Au cours de toutes ces interventions, se dessinaient peu à peu les trois courants qui allaient s’affronter le lendemain : le courant que j’appellerai « magoniste » et qui s’appuie sur les pratiques et les règles de la vie communautaire (souvent, d’ailleurs, la communauté est mise en avant comme une simple référence, un peu abstraite, par de jeunes libertaires venus des barricades), le courant « révolutionnaire » marxiste-léniniste, qui tourne autour du concept clé de pouvoir populaire, et un courant plus souterrain, moins visible mais qui pointe parfois le bout de son nez, le courant réformiste proche du Parti de la révolution démocratique et de la Convention nationale du même nom.

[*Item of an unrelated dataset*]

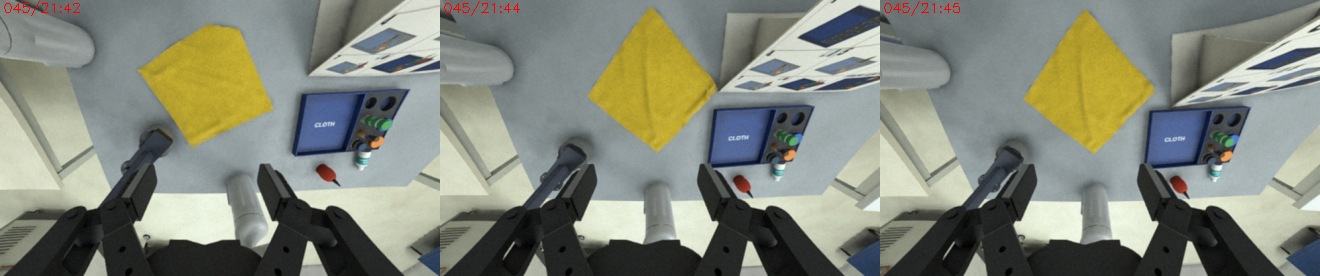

La troisième journée a été consacrée au débat, à partir de l’analyse des résultats ou conclusions des trois tables, et ce ne fut pas une mince affaire, tentatives de manipulation ou l’art de faire passer en force ou en douceur des propositions inacceptables pour la majorité des délégués. Usure, résistance, acharnement, fatigue, les militants des partis politiques et en particulier du PRD, ressortaient de leurs sombreros tous les vieux procédés usés jusqu’à la corde pour faire accepter l’inacceptable. Pris dans la tourmente le bateau du congrès a tenu bon, malgré quelques voies d’eau qui n’ont pu être colmatées à temps. Il s’agissait ensuite de nommer les membres du Conseil, la règle de pas moins de 30 % de femmes ayant été acceptée et retenue par la majorité : dix hommes ou femmes pour chacune des sept régions à l’exception de la Vallée centrale, où se trouve Oaxaca, qui sera représentée par vingt délégués auxquels s’ajouteront les représentants des différents secteurs (de 3 à 5 par secteur) : colonies et quartiers, barricades, femmes, organisations civiles, organisations des peuples indigènes, syndicats, autorités municipales, jeunes et étudiants, paysans et producteurs, religieux, commerçants, secteur culturel et artistique, intellectuels. Tout le monde y retrouvait son compte finalement et il y eut plus de 260 membres nommés pour deux ans. Remarquons que les délégués de la Sierra Norte au Congrès, conséquents avec leur tradition communautaire, n’ont pas nommé de membres au Conseil, laissant ce soin à l’assemblée régionale, qui se réunira prochainement à Guelatao.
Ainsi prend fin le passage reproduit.